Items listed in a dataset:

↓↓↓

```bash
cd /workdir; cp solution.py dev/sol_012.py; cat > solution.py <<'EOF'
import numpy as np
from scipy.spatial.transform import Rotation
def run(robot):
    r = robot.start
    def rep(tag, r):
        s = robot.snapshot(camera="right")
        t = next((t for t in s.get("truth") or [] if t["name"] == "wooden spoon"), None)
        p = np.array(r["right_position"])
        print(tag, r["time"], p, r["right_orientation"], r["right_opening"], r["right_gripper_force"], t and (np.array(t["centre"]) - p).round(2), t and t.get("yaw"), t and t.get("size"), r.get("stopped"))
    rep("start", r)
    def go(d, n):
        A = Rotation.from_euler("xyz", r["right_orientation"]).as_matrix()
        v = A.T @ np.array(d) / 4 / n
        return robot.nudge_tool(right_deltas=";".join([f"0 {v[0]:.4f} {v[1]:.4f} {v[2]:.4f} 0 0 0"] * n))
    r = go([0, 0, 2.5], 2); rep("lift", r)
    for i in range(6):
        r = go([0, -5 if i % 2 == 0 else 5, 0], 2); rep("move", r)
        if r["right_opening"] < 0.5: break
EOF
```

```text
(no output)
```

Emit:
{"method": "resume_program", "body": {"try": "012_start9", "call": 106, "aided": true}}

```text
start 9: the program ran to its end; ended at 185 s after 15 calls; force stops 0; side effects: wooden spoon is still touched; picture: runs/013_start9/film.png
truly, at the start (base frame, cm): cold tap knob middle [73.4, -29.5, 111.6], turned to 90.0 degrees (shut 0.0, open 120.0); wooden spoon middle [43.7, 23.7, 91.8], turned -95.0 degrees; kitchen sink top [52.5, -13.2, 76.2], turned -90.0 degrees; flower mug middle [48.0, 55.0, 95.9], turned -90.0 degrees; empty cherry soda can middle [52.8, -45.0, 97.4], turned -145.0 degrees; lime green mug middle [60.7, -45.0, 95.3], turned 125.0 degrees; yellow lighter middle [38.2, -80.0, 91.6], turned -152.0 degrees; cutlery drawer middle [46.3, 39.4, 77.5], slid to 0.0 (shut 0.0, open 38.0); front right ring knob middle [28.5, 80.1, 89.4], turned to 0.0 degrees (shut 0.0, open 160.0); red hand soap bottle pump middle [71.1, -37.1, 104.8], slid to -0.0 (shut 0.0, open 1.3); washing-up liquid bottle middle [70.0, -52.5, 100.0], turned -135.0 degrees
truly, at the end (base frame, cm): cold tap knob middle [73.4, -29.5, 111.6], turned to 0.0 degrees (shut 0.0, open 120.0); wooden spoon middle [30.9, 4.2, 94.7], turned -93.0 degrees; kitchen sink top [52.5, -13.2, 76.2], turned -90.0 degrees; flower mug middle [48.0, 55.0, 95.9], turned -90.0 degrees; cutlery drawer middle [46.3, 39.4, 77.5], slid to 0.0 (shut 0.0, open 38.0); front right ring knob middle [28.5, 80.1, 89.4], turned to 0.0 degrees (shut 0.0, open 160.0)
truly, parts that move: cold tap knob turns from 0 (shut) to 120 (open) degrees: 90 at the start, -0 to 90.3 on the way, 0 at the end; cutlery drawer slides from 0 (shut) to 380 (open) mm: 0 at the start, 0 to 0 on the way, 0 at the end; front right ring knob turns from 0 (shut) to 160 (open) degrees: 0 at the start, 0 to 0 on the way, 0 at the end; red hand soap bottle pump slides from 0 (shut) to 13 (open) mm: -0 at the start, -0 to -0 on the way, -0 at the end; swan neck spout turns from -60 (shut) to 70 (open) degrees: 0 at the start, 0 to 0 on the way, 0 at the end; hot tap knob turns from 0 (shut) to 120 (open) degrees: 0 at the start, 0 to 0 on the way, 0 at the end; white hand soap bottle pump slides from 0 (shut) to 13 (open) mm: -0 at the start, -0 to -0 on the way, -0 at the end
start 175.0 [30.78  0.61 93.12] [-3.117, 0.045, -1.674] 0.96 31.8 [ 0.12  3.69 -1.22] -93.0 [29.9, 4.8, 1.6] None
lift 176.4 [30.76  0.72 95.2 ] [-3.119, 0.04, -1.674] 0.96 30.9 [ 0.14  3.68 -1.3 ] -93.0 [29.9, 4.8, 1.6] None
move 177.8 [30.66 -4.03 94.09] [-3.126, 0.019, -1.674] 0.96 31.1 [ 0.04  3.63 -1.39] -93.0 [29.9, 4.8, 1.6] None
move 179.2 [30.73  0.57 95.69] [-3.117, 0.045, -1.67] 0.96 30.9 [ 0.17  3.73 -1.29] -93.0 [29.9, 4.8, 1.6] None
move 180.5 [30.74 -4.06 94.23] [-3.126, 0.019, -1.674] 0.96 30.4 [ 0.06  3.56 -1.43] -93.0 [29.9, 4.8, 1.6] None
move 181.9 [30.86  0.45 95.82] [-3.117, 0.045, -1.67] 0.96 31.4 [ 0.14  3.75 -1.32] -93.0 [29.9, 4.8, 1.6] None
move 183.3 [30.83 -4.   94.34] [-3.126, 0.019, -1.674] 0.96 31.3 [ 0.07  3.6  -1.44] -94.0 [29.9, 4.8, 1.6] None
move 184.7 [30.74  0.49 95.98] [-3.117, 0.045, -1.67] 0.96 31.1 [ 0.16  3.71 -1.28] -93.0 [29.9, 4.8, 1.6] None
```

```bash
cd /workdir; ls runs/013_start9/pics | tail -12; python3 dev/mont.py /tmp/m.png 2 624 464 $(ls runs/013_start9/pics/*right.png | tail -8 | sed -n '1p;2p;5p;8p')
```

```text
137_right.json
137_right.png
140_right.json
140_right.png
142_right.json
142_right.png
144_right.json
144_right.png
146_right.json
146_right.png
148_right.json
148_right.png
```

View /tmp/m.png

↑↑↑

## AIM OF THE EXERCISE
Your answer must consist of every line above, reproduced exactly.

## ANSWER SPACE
```bash
cd /workdir; cp solution.py dev/sol_012.py; cat > solution.py <<'EOF'
import numpy as np
from scipy.spatial.transform import Rotation
def run(robot):
    r = robot.start
    def rep(tag, r):
        s = robot.snapshot(camera="right")
        t = next((t for t in s.get("truth") or [] if t["name"] == "wooden spoon"), None)
        p = np.array(r["right_position"])
        print(tag, r["time"], p, r["right_orientation"], r["right_opening"], r["right_gripper_force"], t and (np.array(t["centre"]) - p).round(2), t and t.get("yaw"), t and t.get("size"), r.get("stopped"))
    rep("start", r)
    def go(d, n):
        A = Rotation.from_euler("xyz", r["right_orientation"]).as_matrix()
        v = A.T @ np.array(d) / 4 / n
        return robot.nudge_tool(right_deltas=";".join([f"0 {v[0]:.4f} {v[1]:.4f} {v[2]:.4f} 0 0 0"] * n))
    r = go([0, 0, 2.5], 2); rep("lift", r)
    for i in range(6):
        r = go([0, -5 if i % 2 == 0 else 5, 0], 2); rep("move", r)
        if r["right_opening"] < 0.5: break
EOF
```

```text
(no output)
```

Emit:
{"method": "resume_program", "body": {"try": "012_start9", "call": 106, "aided": true}}

```text
start 9: the program ran to its end; ended at 185 s after 15 calls; force stops 0; side effects: wooden spoon is still touched; picture: runs/013_start9/film.png
truly, at the start (base frame, cm): cold tap knob middle [73.4, -29.5, 111.6], turned to 90.0 degrees (shut 0.0, open 120.0); wooden spoon middle [43.7, 23.7, 91.8], turned -95.0 degrees; kitchen sink top [52.5, -13.2, 76.2], turned -90.0 degrees; flower mug middle [48.0, 55.0, 95.9], turned -90.0 degrees; empty cherry soda can middle [52.8, -45.0, 97.4], turned -145.0 degrees; lime green mug middle [60.7, -45.0, 95.3], turned 125.0 degrees; yellow lighter middle [38.2, -80.0, 91.6], turned -152.0 degrees; cutlery drawer middle [46.3, 39.4, 77.5], slid to 0.0 (shut 0.0, open 38.0); front right ring knob middle [28.5, 80.1, 89.4], turned to 0.0 degrees (shut 0.0, open 160.0); red hand soap bottle pump middle [71.1, -37.1, 104.8], slid to -0.0 (shut 0.0, open 1.3); washing-up liquid bottle middle [70.0, -52.5, 100.0], turned -135.0 degrees
truly, at the end (base frame, cm): cold tap knob middle [73.4, -29.5, 111.6], turned to 0.0 degrees (shut 0.0, open 120.0); wooden spoon middle [30.9, 4.2, 94.7], turned -93.0 degrees; kitchen sink top [52.5, -13.2, 76.2], turned -90.0 degrees; flower mug middle [48.0, 55.0, 95.9], turned -90.0 degrees; cutlery drawer middle [46.3, 39.4, 77.5], slid to 0.0 (shut 0.0, open 38.0); front right ring knob middle [28.5, 80.1, 89.4], turned to 0.0 degrees (shut 0.0, open 160.0)
truly, parts that move: cold tap knob turns from 0 (shut) to 120 (open) degrees: 90 at the start, -0 to 90.3 on the way, 0 at the end; cutlery drawer slides from 0 (shut) to 380 (open) mm: 0 at the start, 0 to 0 on the way, 0 at the end; front right ring knob turns from 0 (shut) to 160 (open) degrees: 0 at the start, 0 to 0 on the way, 0 at the end; red hand soap bottle pump slides from 0 (shut) to 13 (open) mm: -0 at the start, -0 to -0 on the way, -0 at the end; swan neck spout turns from -60 (shut) to 70 (open) degrees: 0 at the start, 0 to 0 on the way, 0 at the end; hot tap knob turns from 0 (shut) to 120 (open) degrees: 0 at the start, 0 to 0 on the way, 0 at the end; white hand soap bottle pump slides from 0 (shut) to 13 (open) mm: -0 at the start, -0 to -0 on the way, -0 at the end
start 175.0 [30.78  0.61 93.12] [-3.117, 0.045, -1.674] 0.96 31.8 [ 0.12  3.69 -1.22] -93.0 [29.9, 4.8, 1.6] None
lift 176.4 [30.76  0.72 95.2 ] [-3.119, 0.04, -1.674] 0.96 30.9 [ 0.14  3.68 -1.3 ] -93.0 [29.9, 4.8, 1.6] None
move 177.8 [30.66 -4.03 94.09] [-3.126, 0.019, -1.674] 0.96 31.1 [ 0.04  3.63 -1.39] -93.0 [29.9, 4.8, 1.6] None
move 179.2 [30.73  0.57 95.69] [-3.117, 0.045, -1.67] 0.96 30.9 [ 0.17  3.73 -1.29] -93.0 [29.9, 4.8, 1.6] None
move 180.5 [30.74 -4.06 94.23] [-3.126, 0.019, -1.674] 0.96 30.4 [ 0.06  3.56 -1.43] -93.0 [29.9, 4.8, 1.6] None
move 181.9 [30.86  0.45 95.82] [-3.117, 0.045, -1.67] 0.96 31.4 [ 0.14  3.75 -1.32] -93.0 [29.9, 4.8, 1.6] None
move 183.3 [30.83 -4.   94.34] [-3.126, 0.019, -1.674] 0.96 31.3 [ 0.07  3.6  -1.44] -94.0 [29.9, 4.8, 1.6] None
move 184.7 [30.74  0.49 95.98] [-3.117, 0.045, -1.67] 0.96 31.1 [ 0.16  3.71 -1.28] -93.0 [29.9, 4.8, 1.6] None
```

```bash
cd /workdir; ls runs/013_start9/pics | tail -12; python3 dev/mont.py /tmp/m.png 2 624 464 $(ls runs/013_start9/pics/*right.png | tail -8 | sed -n '1p;2p;5p;8p')
```

```text
137_right.json
137_right.png
140_right.json
140_right.png
142_right.json
142_right.png
144_right.json
144_right.png
146_right.json
146_right.png
148_right.json
148_right.png
```

View /tmp/m.png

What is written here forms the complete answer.